If $$f$$ happens to be a positive function, then $$g\left( x \right)$$ can be interpreted as the area under the graph of $$f$$ from $$a$$ to $$x.$$

The first part of the theorem says that if we first integrate $$f$$ and then differentiate the result, we get back to the original function $$f.$$

### Part $$2$$ (FTC2)

The second part of the fundamental theorem tells us how we can calculate a definite integral.

If $$f$$ is a continuous function on $$\left[ {a,b} \right]$$ and $$F$$ is an antiderivative of $$f,$$ that is $$F^\prime = f,$$ then

${\int\limits_a^b {f\left( x \right)dx} }= {F\left( b \right) – F\left( a \right)\;\;}\kern0pt{\text{or}\;\;{\int\limits_a^b {{F^\prime\left( x \right)}dx} }= {F\left( b \right) – F\left( a \right)}.}$

To evaluate the definite integral of a function $$f$$ from $$a$$ to $$b,$$ we just need to find its antiderivative $$F$$ and compute the difference between the values of the antiderivative at $$b$$ and $$a.$$

So the second part of the fundamental theorem says that if we take a function $$F,$$ first differentiate it, and then integrate the result, we arrive back at the original function, but in the form $$F\left( b \right) – F\left( a \right).$$

Thus, the two parts of the fundamental theorem of calculus say that differentiation and integration are inverse processes.
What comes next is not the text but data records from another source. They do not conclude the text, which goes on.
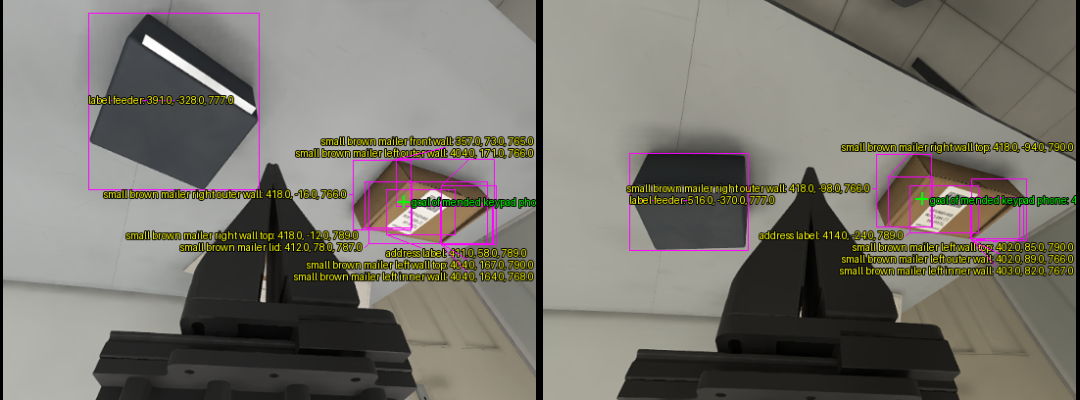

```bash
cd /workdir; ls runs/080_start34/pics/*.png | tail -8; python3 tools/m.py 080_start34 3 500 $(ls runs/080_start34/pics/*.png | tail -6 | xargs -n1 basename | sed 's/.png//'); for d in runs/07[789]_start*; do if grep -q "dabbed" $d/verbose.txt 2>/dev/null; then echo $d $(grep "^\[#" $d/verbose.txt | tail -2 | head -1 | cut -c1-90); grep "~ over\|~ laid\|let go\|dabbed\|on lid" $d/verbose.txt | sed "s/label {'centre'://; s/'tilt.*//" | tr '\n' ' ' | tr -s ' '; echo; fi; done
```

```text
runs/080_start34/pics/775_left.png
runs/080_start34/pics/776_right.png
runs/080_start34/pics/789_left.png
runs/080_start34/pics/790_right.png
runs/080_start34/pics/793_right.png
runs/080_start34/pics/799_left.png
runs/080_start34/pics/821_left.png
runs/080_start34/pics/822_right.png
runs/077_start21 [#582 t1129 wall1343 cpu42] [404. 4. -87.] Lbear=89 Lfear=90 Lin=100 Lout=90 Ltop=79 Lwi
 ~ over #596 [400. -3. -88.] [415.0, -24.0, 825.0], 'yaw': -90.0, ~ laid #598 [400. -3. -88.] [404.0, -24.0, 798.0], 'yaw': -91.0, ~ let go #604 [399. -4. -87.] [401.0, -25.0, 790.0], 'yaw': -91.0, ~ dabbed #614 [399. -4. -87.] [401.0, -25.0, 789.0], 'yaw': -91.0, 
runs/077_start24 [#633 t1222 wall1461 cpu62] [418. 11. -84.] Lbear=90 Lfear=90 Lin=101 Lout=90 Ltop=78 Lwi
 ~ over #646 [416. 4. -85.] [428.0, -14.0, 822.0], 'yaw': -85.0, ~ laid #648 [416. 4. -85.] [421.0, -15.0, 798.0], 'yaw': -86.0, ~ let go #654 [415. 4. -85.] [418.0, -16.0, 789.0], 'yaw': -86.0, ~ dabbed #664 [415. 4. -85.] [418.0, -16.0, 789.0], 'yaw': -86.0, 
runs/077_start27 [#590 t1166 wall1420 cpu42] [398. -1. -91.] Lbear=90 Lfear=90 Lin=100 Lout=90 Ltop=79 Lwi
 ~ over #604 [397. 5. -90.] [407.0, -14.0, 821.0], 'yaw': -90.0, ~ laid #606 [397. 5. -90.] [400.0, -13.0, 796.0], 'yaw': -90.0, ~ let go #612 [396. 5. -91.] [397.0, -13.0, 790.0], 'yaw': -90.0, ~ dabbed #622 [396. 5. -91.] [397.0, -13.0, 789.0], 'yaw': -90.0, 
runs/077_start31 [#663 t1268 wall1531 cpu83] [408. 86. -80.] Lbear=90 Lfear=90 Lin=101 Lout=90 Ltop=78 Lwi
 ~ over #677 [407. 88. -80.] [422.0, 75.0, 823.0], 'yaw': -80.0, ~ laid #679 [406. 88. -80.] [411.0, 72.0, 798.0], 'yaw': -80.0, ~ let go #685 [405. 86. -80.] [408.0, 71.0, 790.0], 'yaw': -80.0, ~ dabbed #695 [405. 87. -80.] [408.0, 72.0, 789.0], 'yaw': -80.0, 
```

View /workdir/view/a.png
### The Area under a Curve and between Two Curves

The area under the graph of the function $$f\left( x \right)$$ between the vertical lines $$x = a,$$ $$x = b$$ (Figure $$2$$) is given by the formula

$S = \int\limits_a^b {f\left( x \right)dx} = {F\left( b \right) – F\left( a \right).}$

Let $$F\left( x \right)$$ and $$G\left( x \right)$$ be antiderivatives of functions $$f\left( x \right)$$ and $$g\left( x \right),$$ respectively.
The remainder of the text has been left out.